A Question of Economics
Why are airfares so much cheaper when there's a Saturday stayover?
Snap out of it! You're not going around the world. You're waiting to board a flight for Indianapolis, where you'll try to smooth the ruffled feathers of a very important and very demanding client. You just found out about the trip yesterday, so you couldn't take advantage of a discounted airfare. The full-price, roundtrip ticket in your hand cost $1200 - almost half the price of that round-the-world ticket you were fantasizing about. And that's coach, not first class.
To make matters worse, the little old lady sitting in the seat next to you paid $450 for her ticket. She's flying to the same city, sitting in the same size seat, and eating the same food you are, but she was able to plan her trip around a Saturday night stayover in Indianapolis.
Anyone who has bought an airline ticket in recent years knows that planning a Saturday night stayover and purchasing the ticket in advance can lower the airfare considerably. But why?
Airfare pricing structures may seem illogical in many ways, but it's really a question of basic supply and demand. An airline ticket is similar to any other commodity.
Let's compare pumpkins and plane tickets. A nice looking pumpkin will command top price during the weeks leading up to Halloween. But if there are still lots of pumpkins sitting around the produce stand on October 29, the vendors will start to cut their prices in an effort to move the unsold jack-o-lanterns-to-be. After Halloween, the unsold pumpkins will turn mushy, and the opportunity to sell them will be lost. They will be "spoiled goods."
The "spoiled goods." concept also applies to airplane seats. If a jetliner takes off half full, the unsold seats are, for all intents and purposes, "spoiled goods." After the plane is in the air, the opportunity to sell empty seats is gone.
And unlike pumpkin vendors, airlines would have a much tougher time cutting ticket prices one or two days before a scheduled departure. Some of them offer a type of last minute discounting when they sell stand-by tickets, but very few business travelers can wait around an airport hoping to get such a seat. Nor do business travelers often have the luxury of planning their trips far in advance. There are always urgent meetings "on the Coast" or one-day sales meetings in Chicago or meetings that have to be rescheduled for one reason or another, and these things almost always happen at the last minute.
In short, business travelers require a high degree of flexibility, and they end up paying for it. Airlines try to accommodate the business traveler's need for flexibility by scheduling three or four flights a day to a given destination.
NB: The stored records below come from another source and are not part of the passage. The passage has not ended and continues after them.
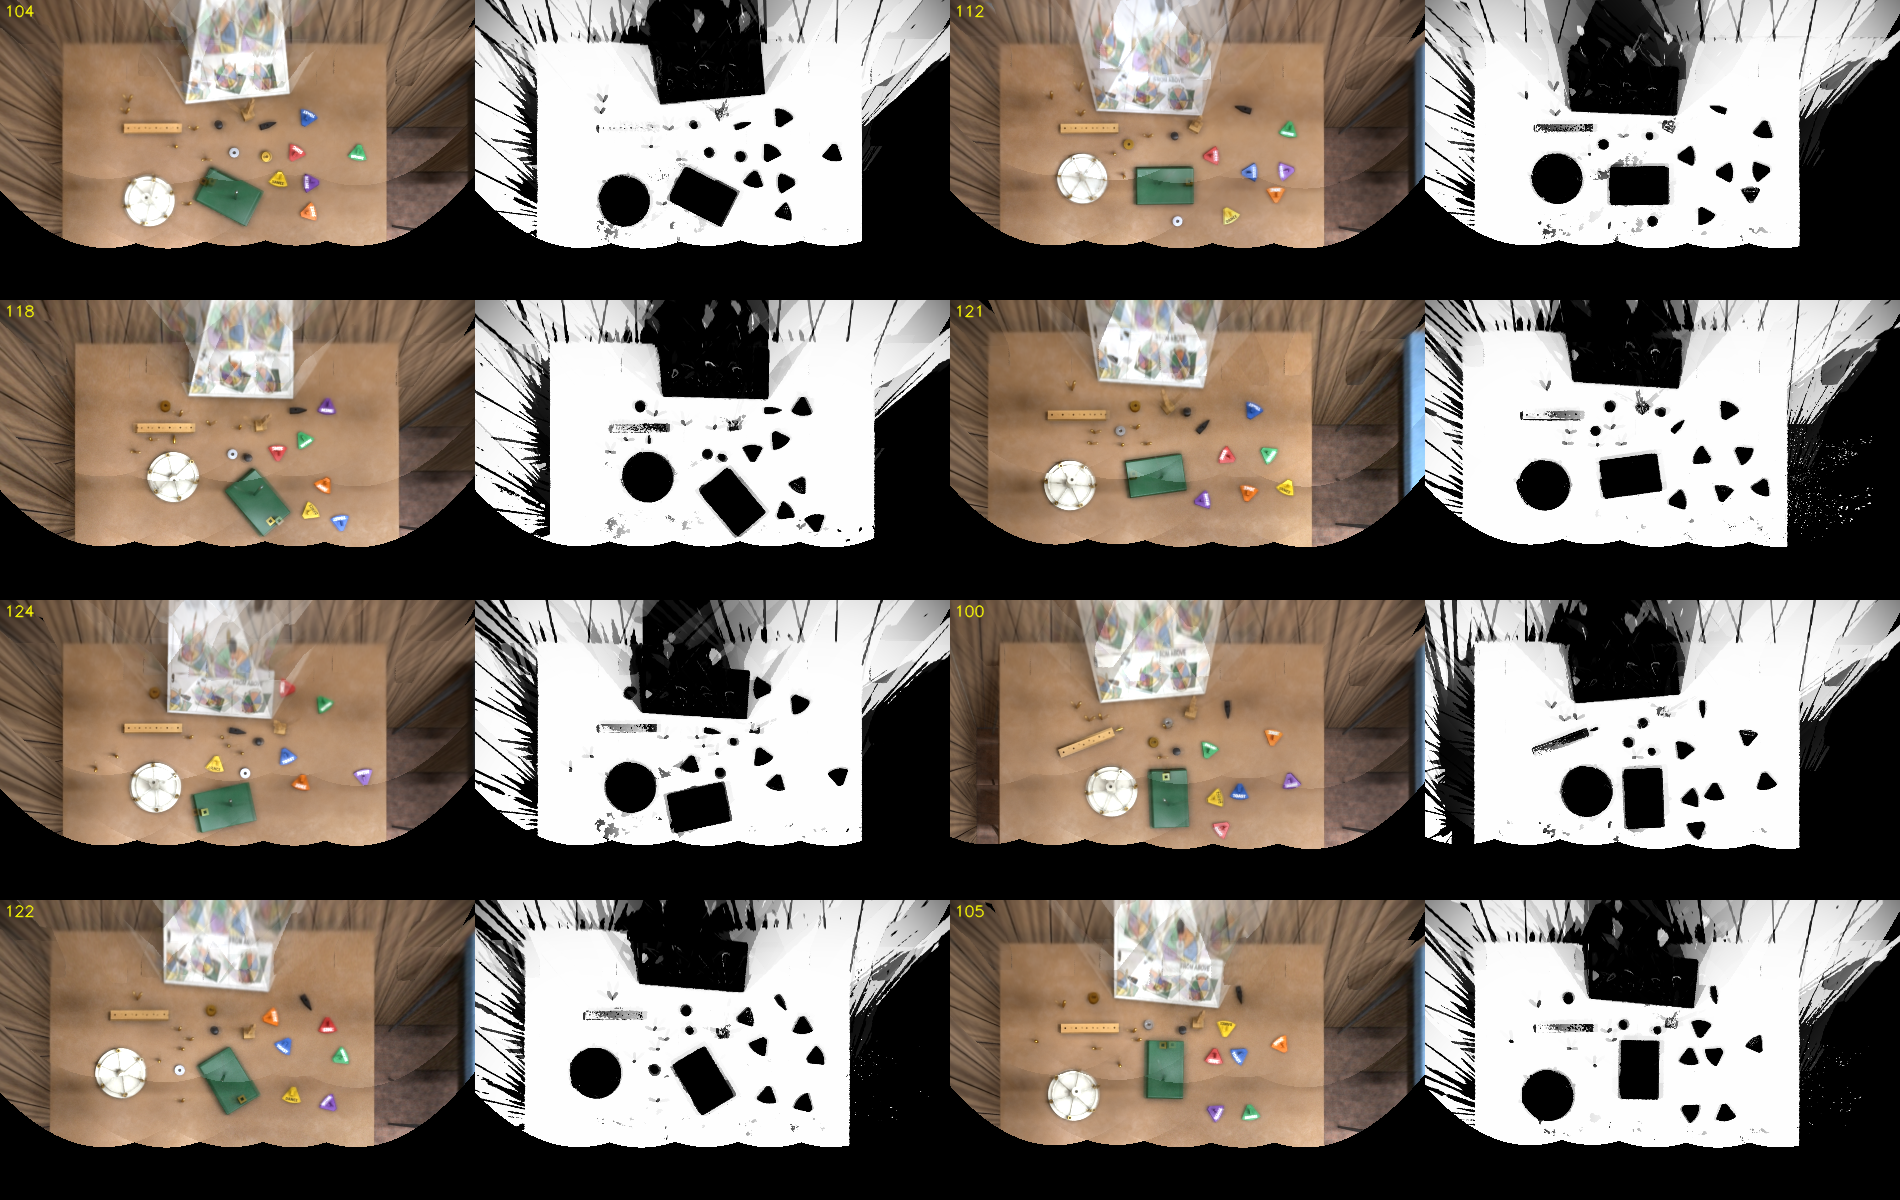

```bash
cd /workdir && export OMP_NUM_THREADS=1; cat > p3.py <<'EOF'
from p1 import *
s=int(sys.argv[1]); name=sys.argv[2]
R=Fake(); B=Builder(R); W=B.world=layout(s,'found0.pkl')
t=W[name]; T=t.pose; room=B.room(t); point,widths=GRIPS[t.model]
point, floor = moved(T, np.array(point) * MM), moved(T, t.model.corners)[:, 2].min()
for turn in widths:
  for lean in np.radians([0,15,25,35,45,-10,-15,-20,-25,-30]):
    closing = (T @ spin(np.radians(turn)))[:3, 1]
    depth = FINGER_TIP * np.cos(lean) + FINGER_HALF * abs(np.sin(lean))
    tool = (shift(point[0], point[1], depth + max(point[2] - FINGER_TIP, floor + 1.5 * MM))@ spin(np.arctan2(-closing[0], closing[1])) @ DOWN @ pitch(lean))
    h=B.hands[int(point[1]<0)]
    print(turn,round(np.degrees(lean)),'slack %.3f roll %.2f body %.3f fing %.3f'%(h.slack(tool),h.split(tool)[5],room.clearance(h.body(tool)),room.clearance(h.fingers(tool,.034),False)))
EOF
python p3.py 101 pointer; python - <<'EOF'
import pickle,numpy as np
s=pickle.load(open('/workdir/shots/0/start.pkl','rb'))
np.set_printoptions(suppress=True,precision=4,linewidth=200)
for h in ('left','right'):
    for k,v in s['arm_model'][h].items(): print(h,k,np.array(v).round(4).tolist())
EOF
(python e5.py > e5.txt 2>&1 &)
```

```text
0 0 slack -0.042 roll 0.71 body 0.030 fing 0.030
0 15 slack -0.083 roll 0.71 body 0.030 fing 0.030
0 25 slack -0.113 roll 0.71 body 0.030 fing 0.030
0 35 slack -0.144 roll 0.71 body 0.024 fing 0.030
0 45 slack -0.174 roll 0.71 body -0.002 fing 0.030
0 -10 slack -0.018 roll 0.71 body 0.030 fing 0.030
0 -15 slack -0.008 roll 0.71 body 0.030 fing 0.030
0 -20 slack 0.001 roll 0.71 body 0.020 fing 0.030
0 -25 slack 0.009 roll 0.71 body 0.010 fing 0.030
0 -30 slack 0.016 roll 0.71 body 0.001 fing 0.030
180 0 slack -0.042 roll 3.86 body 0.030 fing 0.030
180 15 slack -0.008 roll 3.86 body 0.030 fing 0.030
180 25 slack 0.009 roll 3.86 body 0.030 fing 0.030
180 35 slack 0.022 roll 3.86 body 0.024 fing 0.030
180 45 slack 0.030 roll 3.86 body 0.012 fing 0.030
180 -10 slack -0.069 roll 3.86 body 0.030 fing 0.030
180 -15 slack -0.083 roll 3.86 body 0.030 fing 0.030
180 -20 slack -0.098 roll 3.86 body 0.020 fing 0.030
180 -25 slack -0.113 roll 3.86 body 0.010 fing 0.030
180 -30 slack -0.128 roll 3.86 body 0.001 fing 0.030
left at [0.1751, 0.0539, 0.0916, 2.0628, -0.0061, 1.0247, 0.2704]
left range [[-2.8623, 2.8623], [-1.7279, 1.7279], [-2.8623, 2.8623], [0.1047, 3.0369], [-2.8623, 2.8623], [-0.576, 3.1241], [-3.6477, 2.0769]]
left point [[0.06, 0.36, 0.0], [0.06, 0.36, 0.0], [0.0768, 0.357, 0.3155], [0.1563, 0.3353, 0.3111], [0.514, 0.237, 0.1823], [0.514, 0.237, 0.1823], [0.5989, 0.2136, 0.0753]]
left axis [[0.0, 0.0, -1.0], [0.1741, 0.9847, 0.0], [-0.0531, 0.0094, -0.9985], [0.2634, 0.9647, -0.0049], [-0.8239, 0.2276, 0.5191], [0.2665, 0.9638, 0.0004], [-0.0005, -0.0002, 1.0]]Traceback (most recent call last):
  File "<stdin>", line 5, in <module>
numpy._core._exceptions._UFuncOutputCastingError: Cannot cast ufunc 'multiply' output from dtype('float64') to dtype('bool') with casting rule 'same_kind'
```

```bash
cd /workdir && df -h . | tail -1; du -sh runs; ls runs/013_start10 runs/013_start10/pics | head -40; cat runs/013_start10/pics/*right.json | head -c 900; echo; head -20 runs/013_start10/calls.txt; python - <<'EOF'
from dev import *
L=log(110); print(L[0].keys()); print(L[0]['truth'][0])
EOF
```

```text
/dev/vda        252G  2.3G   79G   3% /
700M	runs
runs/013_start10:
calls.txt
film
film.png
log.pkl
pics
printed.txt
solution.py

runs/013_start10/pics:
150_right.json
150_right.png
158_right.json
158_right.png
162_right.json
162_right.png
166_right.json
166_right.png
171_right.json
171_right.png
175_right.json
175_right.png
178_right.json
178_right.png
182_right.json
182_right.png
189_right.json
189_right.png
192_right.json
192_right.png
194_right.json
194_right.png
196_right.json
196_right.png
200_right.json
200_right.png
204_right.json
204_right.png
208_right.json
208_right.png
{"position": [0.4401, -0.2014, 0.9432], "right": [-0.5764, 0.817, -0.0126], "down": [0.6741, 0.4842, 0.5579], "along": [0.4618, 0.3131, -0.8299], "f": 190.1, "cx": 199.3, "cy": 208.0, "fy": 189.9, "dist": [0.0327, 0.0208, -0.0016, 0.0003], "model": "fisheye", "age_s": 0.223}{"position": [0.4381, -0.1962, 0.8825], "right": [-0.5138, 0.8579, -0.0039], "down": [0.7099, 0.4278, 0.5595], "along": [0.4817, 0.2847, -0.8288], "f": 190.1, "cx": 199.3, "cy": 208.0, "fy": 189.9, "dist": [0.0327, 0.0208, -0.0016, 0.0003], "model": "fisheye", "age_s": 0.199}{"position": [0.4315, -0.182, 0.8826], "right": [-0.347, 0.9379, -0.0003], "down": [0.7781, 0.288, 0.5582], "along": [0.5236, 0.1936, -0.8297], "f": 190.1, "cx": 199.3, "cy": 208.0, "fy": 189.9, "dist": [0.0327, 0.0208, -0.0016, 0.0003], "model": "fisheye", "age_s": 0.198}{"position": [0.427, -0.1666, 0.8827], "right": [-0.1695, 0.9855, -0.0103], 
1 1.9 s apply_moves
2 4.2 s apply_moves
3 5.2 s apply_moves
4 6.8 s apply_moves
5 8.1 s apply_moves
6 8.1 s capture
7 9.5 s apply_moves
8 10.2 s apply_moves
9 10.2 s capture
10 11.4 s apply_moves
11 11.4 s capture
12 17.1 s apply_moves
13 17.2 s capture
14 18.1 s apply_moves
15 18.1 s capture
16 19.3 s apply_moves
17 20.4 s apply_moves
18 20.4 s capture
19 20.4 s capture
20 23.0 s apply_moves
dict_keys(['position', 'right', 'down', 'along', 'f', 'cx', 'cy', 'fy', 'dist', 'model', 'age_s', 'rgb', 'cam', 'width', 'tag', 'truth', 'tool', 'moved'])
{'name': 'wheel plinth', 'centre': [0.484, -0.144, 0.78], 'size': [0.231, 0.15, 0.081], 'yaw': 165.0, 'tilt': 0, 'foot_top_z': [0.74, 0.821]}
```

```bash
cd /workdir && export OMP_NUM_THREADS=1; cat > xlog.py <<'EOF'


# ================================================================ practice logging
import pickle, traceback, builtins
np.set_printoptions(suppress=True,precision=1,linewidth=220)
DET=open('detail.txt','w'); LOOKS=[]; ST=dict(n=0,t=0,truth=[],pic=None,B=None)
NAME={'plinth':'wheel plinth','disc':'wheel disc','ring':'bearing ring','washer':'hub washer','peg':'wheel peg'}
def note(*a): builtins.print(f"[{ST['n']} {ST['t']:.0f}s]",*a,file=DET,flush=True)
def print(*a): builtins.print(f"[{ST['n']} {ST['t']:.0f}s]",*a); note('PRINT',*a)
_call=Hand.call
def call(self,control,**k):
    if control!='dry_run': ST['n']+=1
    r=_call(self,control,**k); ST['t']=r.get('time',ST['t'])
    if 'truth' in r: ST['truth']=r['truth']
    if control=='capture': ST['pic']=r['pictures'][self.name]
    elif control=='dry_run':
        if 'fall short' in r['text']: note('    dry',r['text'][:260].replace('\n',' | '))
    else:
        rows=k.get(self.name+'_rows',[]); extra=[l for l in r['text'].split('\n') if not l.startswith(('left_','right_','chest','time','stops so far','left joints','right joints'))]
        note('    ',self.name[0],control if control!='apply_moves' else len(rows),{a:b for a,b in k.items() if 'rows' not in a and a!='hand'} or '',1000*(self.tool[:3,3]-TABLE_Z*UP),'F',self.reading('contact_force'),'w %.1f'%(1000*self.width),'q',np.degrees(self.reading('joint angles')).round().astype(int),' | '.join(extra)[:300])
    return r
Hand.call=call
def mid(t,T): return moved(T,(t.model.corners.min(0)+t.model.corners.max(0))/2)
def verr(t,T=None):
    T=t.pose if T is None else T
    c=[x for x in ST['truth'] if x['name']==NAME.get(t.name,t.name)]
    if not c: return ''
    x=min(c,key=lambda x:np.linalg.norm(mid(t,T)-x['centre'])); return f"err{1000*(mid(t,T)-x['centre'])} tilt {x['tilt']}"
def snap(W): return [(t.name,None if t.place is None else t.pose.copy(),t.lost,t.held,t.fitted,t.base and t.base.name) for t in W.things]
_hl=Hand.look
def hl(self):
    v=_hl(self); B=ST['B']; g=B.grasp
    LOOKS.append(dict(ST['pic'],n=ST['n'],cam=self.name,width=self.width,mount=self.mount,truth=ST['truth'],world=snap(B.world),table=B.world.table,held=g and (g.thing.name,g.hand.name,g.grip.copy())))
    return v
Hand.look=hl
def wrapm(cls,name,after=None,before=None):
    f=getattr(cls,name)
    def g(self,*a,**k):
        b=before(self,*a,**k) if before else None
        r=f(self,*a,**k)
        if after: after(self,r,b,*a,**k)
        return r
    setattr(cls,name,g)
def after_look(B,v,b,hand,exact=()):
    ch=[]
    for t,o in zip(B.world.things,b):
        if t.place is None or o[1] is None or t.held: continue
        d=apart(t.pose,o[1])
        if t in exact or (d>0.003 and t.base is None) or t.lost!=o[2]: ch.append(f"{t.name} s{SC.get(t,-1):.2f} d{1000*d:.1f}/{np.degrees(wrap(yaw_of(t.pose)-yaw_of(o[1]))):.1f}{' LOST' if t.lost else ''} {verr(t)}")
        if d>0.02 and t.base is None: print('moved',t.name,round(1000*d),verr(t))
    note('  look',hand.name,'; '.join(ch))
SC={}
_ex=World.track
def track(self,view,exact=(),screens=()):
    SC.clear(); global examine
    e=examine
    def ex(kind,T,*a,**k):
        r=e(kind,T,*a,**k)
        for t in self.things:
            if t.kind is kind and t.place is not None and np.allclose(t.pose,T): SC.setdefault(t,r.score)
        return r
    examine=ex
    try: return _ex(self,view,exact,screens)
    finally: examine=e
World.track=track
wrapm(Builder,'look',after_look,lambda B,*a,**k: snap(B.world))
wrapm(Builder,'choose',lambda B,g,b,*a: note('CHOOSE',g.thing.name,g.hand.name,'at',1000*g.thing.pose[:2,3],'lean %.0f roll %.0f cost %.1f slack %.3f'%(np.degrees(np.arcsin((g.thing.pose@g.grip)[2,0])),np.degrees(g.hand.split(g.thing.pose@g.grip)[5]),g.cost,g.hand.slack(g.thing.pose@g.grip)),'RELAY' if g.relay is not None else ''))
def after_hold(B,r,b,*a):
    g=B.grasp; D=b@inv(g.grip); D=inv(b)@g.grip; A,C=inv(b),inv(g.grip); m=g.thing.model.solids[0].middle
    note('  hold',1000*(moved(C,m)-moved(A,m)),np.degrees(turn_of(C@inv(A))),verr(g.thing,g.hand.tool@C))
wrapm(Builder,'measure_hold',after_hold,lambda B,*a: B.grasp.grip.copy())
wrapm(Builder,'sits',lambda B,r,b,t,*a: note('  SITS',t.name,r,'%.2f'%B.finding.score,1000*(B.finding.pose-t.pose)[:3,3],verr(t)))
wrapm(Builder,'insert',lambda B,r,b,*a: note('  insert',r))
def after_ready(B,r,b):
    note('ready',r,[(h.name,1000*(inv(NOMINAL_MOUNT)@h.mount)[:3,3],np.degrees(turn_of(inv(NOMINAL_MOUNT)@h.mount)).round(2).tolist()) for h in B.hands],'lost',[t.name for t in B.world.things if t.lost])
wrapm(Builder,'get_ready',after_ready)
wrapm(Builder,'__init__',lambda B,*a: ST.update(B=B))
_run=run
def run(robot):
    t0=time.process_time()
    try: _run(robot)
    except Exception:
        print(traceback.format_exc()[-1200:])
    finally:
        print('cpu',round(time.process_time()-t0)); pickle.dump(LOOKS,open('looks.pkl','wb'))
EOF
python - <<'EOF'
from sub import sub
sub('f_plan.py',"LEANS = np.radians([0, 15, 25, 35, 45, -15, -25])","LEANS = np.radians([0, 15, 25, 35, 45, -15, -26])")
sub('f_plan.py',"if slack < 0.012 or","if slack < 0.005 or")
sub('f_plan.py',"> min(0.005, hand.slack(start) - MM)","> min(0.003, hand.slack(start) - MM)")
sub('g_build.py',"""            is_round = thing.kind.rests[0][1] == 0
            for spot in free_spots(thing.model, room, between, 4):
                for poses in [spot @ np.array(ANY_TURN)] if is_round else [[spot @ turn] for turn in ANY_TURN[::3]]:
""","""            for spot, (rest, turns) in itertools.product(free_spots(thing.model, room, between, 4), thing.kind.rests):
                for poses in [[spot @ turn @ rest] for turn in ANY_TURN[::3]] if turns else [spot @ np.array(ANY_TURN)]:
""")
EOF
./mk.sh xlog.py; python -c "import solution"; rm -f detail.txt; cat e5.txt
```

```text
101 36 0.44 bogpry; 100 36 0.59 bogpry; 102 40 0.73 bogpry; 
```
They also leave seats open for those who need to change their plans or travel at a moment's notice. From the airlines' point of view, this represents a significant cost.
Leisure travelers, of course, have a far higher degree of flexibility. Someone who wants to visit a cousin in St. Louis doesn't necessarily need to fly on a particular day. He or she can take advantage of those cheaper fares that require a Saturday night stayover, and the airlines can sell those seats that would otherwise have ended up as "spoiled goods."
Of course on any given day a business traveler might pay top dollar for an airline ticket and end up sitting next to a leisure traveler who is flying to the same destination at a fraction of the cost. This often leads to the suggestion that business travelers are subsidizing leisure travelers. But airlines counter by saying that without the leisure traveler, the business traveler would be paying even more. They maintain that there just isn't enough high-end business demand to support a full schedule that allows the business traveler such a high degree of flexibility. For example, on Saturdays and Sundays, when the business people are at home recovering from a killer week of business travel, the airlines are turning aircraft around -- flying them back to their home bases. Without leisure travelers, most of those planes would be flying home empty. That's a lot of "spoiled goods."
Bonus Question:
If you're flying to this U.S. city, a Saturday stayover
will probably not reduce the price of your plane ticket.
Hint: Think "high roller."
That's right! Las Vegas. There's so much demand for weekend travel to Las Vegas that airlines can fill the seats without offering an incentive.